Ph.D. in public policy, Duke University; M.A. in economics, Duke University; M.S. in public policy and management, Carnegie Mellon University; B.A.Sc in information systems (additional major in business administration), Carnegie Mellon University in Qatar

Overview

Marwa AlFakhri (she/her) is an associate researcher at the RAND Corporation and an applied microeconomist with broad research interests in the intersection of labor economics, economic demography, and public policy. She has studied family dynamics, relationships, and decisionmaking.

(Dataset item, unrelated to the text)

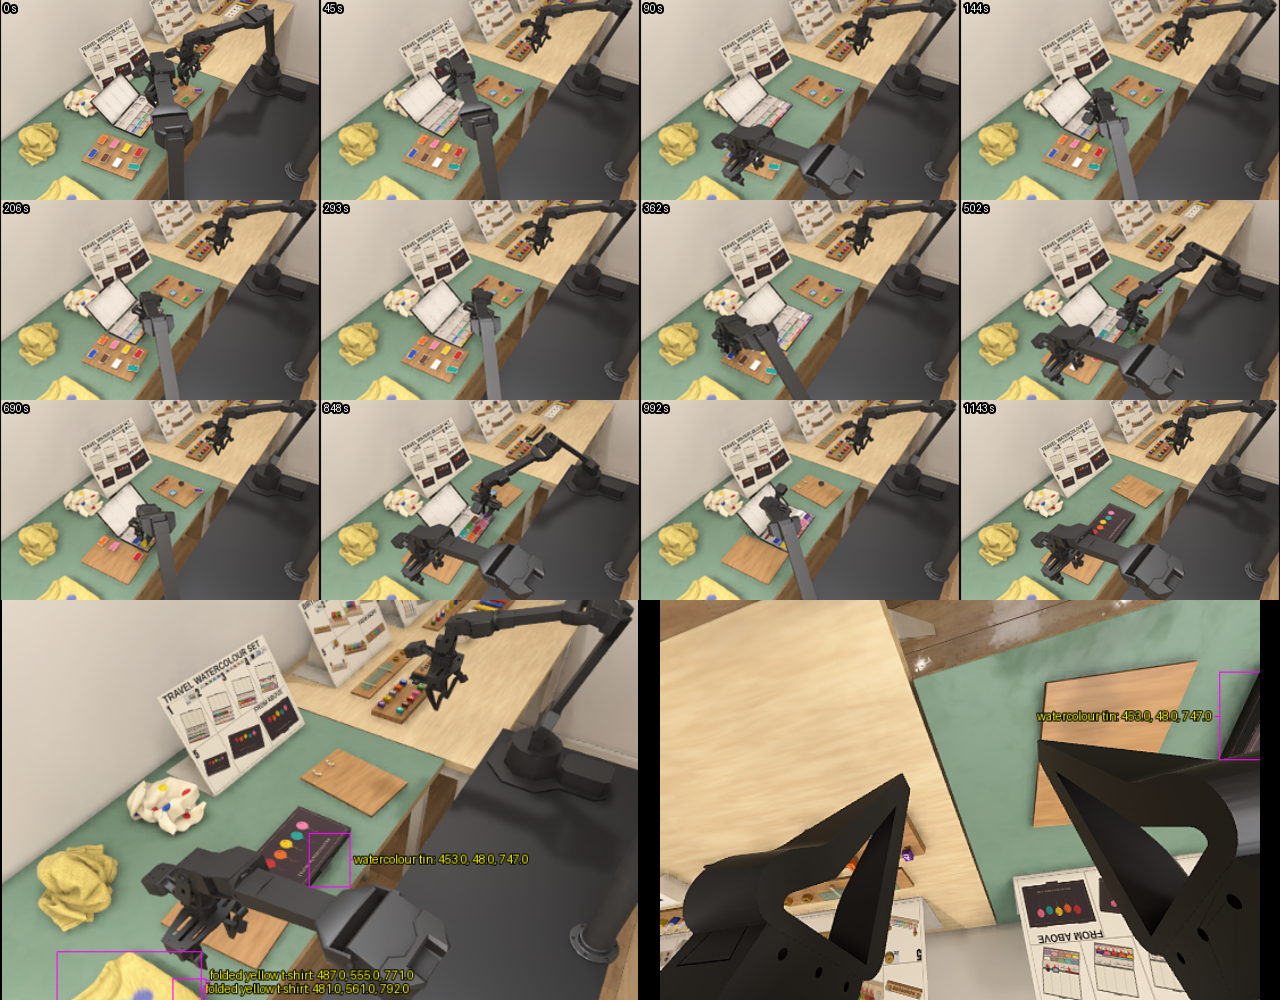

Additional work in her research portfolio investigates economic inequality and disparities in economic outcomes in the United States, including education and immigrant assimilation, the role of noncognitive skills in intergenerational persistence in education outcomes, and racial and socioeconomic disparities in underlying health conditions predicting vulnerability to COVID-19. Her most recent work focuses on couple mortality and estimates joint and survivor life expectancy for Canadian couples. AlFakhri received her Ph.D. in public policy with a concentration in economics from Duke University. 

Selected Publications

Marwa AlFakhri and Janice Compton , The Life Expectancy of Couples in Canada, Canadian Public Policy/Analyse de politiques (forthcoming)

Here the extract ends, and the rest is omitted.